THE contents of this book have, hitherto, never been printed nor published. One chapter among them, _The Provider_, is based very literally on a tragic thing which happened, some years ago, in Dublin, and which, figuring as a cable despatch of some ten lines in a Boston daily newspaper, fell under my eye, to be remembered, and afterwards cast into its present form. In the September (1895) number of _Harpers' Magazine_, little Father Time and his adopted brother, in _Hearts Insurgent_, end their innocent lives from Hughey's strange motive, though not in his manner. It is perhaps worth while to state that my story was finished and laid by, prior to the appearance of the novel in its serial form, lest I should seem fain to melt my waxen wings in the fire of the Wessex sun. It is possible that the actual incident had come to Mr. Hardy's notice also, and with a keen and pitiful interest for so expert a student of human nature. A curious circumstance in his relation of it is that the elder child, in order that there may be more room in a hard world for the persons he loves, disposes not only of himself, but presumably of the younger child as well; and in the original version of my story Hughey jumped into the river with his sister Nora in his arms. But a friend of mine, who read the manuscript in 1894, a writer of great insight whose opinion I value in the extreme, so wrought with me to change the cruel ending, that I did so then and there, after some argument, and sent the boy of "long, long thoughts" uncompanied to his fate. The point of all this is, of course, that I now perceive my small invention had dared, unconsciously, to keep yet closer pace than would appear with Mr. Hardy's; for the suicide of real life was the suicide of one child alone.

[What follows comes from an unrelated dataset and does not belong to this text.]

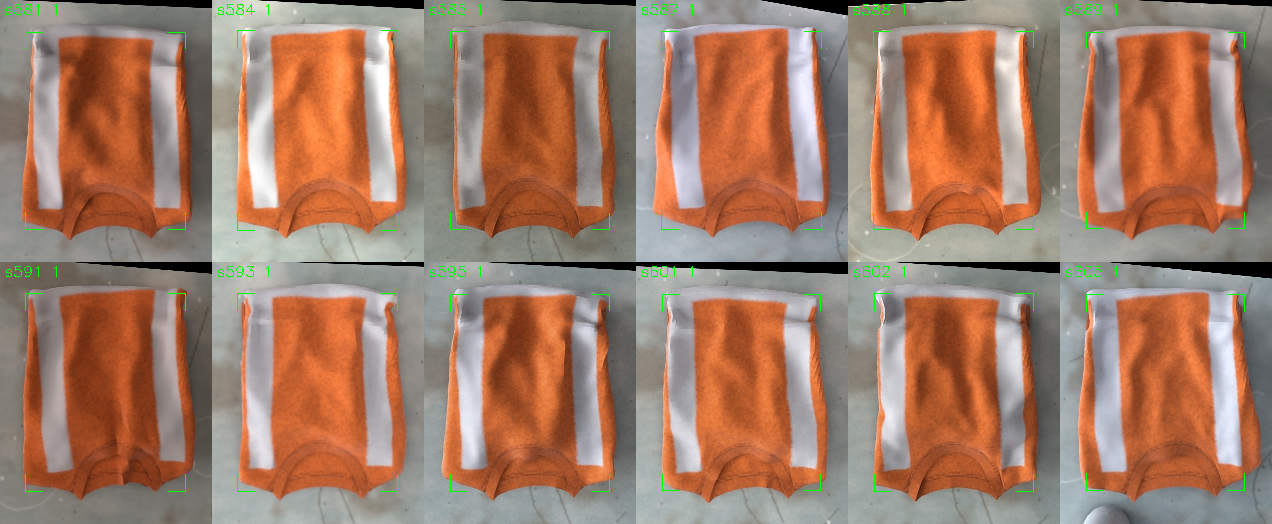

The other three sketches here are more imaginative; and the first of them, which bears the earliest date, was, from end to end, a dream, and is somewhat reluctantly included. They stand for apprentice-work in fiction, and are my only attempts of that kind.
L. I. G.
LONDON, September 6th, 1895.
Contents
Lovers' Saint Ruth's Page 1
Our Lady of the Union 29
An Event on the River 63
The Provider 93
LOVERS' SAINT RUTH'S.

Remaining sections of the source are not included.